В середине третьего куплета явилась старшая сестра; к этому времени не мог спать ни Джонни Коп, ни любой другой в радиусе ста ярдов.

– Джентльмены, часы посещений кончились.

Это была грозная женщина с голосом как полковая труба, но Сол, который не раз выступал перед судьями-вешателями, не дрогнул.

– Мадам, – начал он свою речь низким поклоном. – Эти люди – позвольте мне сказать всю правду, – эти герои принесли огромные жертвы во имя свободы. Их кровь текла как джин во имя защиты благородного идеала – свободы! Я прошу только, чтобы им вернули немного этой драгоценной жидкости. Мадам! Во имя чести, справедливости и благодарности взываю я к вам!

Закончил он, прижав к груди кулак и трагически склонив голову.

– Здорово, парень!

– Хорошо! Очень хорошо!

Оба героя разразились бурными аплодисментами, но на лице сестры проступило подозрение.
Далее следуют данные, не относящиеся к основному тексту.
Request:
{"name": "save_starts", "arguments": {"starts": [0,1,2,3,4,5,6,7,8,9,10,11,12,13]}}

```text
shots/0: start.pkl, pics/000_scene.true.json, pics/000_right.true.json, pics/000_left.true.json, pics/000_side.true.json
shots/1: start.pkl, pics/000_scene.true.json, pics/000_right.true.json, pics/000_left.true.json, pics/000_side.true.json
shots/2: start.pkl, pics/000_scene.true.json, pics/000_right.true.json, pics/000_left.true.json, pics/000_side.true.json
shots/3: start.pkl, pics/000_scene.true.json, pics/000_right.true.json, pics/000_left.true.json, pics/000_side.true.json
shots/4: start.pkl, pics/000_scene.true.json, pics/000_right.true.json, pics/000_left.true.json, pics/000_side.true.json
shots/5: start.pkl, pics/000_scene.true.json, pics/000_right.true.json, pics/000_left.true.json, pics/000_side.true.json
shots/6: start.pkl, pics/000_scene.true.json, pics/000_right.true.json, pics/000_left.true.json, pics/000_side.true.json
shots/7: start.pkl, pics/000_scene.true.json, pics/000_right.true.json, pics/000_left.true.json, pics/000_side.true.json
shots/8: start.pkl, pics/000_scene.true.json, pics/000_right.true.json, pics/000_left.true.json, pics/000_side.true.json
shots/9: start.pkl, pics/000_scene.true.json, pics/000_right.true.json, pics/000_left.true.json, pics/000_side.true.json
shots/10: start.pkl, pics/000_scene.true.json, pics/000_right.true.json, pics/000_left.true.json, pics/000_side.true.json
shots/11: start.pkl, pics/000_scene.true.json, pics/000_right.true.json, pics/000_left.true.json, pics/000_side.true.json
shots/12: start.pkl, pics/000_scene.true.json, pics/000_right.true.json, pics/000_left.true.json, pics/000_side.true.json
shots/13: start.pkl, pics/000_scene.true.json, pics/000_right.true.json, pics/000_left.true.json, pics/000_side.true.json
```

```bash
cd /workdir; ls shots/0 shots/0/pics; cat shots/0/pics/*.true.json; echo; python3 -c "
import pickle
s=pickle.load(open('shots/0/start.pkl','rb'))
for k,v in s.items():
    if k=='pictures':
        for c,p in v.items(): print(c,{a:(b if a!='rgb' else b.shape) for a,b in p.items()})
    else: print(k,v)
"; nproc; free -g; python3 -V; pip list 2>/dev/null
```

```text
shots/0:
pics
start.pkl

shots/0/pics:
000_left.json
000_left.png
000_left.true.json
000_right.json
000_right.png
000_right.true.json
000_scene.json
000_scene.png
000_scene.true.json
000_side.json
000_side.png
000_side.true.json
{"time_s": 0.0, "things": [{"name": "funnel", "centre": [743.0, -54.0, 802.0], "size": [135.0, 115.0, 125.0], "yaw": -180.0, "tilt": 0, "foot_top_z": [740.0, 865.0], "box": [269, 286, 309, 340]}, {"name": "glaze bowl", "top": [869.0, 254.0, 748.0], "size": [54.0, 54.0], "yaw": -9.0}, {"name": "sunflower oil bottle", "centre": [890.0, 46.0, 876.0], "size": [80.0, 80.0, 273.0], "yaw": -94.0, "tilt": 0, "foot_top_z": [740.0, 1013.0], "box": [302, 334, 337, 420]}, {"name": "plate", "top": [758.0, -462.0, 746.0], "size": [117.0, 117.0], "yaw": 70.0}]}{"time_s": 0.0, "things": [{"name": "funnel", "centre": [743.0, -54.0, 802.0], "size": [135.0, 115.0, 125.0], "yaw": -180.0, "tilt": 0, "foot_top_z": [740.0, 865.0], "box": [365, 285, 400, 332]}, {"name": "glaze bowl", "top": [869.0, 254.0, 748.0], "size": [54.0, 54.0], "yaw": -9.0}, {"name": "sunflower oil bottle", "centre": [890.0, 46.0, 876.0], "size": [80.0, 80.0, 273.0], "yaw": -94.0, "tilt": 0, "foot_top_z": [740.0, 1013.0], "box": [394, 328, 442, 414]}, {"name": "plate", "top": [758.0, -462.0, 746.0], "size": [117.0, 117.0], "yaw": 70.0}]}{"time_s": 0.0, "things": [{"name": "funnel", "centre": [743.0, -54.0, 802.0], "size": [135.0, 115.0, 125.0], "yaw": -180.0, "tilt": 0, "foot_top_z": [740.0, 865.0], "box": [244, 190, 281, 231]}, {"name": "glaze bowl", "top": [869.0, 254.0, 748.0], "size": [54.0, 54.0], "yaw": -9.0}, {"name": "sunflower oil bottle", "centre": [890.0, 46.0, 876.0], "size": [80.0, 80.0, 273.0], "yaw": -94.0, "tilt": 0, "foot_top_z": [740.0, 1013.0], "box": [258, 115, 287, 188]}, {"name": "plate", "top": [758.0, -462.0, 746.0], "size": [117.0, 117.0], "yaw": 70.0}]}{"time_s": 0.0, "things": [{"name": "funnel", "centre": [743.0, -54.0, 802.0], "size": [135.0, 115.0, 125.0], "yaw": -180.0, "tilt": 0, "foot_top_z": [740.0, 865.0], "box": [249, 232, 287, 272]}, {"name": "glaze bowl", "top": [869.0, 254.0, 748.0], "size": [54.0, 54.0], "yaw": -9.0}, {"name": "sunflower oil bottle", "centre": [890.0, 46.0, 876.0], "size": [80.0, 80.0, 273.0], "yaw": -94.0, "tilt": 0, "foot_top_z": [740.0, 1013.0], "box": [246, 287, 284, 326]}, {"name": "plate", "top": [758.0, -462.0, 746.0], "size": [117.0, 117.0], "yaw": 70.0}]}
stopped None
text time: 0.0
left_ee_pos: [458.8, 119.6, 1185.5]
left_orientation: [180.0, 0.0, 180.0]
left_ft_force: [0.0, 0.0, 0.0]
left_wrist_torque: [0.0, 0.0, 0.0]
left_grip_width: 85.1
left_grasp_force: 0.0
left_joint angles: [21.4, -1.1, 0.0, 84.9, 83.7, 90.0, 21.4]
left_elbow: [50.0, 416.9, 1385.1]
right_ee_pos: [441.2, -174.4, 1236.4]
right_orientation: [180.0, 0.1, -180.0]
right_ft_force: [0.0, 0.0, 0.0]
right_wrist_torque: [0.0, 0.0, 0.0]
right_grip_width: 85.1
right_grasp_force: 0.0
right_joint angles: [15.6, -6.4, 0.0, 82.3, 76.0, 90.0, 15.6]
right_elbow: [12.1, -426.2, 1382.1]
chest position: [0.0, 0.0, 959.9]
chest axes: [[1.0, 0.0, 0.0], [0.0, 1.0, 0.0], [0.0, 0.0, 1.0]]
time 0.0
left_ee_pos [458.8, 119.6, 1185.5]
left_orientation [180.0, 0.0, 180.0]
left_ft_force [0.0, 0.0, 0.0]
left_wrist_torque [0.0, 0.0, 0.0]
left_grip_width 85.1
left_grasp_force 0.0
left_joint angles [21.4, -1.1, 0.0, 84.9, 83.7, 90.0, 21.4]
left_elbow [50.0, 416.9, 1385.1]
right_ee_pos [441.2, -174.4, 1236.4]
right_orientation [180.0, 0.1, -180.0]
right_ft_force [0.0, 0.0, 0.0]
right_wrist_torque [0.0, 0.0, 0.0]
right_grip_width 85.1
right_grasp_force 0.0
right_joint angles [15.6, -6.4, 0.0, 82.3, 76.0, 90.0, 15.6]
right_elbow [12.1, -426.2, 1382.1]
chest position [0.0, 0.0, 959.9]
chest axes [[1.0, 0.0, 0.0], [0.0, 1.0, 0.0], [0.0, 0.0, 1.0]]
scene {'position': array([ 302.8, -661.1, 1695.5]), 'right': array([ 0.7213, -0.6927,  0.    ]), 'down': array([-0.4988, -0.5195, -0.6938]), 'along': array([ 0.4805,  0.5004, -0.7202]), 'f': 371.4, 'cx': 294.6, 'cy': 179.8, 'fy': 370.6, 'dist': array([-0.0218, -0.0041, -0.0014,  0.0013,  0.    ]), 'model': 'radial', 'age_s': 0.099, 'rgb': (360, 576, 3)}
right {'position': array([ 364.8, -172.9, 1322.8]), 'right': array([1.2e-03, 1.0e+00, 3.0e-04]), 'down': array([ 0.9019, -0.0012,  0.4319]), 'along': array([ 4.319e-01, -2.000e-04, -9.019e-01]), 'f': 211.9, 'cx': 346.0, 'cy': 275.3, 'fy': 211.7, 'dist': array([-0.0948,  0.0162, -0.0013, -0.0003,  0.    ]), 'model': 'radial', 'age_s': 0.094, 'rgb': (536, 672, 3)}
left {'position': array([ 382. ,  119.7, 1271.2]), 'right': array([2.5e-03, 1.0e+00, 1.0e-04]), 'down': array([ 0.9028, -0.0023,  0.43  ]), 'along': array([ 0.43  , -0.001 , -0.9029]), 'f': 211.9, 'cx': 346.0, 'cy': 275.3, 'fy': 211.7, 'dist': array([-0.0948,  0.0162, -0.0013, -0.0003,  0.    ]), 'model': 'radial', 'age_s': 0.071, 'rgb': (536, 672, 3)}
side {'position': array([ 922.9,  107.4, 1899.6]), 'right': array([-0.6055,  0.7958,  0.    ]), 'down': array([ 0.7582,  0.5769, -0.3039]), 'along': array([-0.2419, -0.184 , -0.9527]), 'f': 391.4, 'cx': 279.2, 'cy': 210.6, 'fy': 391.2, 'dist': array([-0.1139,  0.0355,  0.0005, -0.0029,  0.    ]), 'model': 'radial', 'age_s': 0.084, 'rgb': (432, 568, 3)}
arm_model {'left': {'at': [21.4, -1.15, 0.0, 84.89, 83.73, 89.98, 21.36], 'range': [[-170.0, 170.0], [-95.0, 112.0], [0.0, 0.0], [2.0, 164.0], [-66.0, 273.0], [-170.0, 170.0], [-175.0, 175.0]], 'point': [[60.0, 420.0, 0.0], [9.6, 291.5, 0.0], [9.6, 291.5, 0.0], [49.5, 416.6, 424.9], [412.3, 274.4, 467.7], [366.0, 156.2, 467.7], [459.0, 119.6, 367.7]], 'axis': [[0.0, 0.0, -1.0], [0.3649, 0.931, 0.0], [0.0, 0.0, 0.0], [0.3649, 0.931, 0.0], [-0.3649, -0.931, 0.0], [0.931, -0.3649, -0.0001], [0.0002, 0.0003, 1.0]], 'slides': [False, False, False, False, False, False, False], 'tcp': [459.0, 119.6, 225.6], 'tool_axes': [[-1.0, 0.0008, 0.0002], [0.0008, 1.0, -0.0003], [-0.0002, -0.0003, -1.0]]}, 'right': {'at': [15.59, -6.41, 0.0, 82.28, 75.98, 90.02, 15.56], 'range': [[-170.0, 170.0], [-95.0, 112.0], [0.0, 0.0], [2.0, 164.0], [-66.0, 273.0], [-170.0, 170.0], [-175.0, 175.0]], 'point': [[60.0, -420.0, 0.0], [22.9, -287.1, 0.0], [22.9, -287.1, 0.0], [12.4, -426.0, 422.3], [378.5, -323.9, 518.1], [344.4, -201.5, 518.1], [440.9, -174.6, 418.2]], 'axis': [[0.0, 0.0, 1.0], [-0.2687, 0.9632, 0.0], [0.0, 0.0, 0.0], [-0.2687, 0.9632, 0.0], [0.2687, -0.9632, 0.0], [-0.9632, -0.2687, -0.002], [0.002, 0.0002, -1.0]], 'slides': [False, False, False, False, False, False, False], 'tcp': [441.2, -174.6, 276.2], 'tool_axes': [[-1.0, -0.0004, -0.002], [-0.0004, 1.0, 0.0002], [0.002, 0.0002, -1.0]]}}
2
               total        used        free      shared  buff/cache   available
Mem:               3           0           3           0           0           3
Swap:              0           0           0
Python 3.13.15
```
Она чуть подняла нос и принюхалась.

– Вы пьяны! – мрачно обвинила она.

– О, грязная клевета! О, чудовищная ложь!

Сол поспешно попятился.

– Ну ладно, сержант. – Она мрачно повернулась к Шону. – Где она?

– Кто? – невинно спросил Шон.

– Бутылка!

Она подняла простыни и начала искать.

Сол схватил свою каску, за ее спиной отсалютовал и на цыпочках ушел с веранды.

Глава 33

Отпуск Шона в Ледибурге истекал быстро, слишком быстро.

Мбежане исчез по загадочному делу в Зулуленде. Шон догадывался, что дело в двух женах и их потомстве, которых Мбежане радостно отослал в краали отцов, когда много лет назад Шон покинул Ледибург.

Дирк каждое утро томился в школьной неволе, и Шон мог свободно бродить по холмам и вельду, окружавшему город. Большую часть времени он проводил в окрестностях заброшенного ранчо над откосом, которое называлось Лайон-Коп.

Через месяц он знал все ручейки, все складки и склоны этой земли. Ноги его от ходьбы окрепли. Голень больше не болела, некогда пурпурный шрам поблек и почти слился с кожей.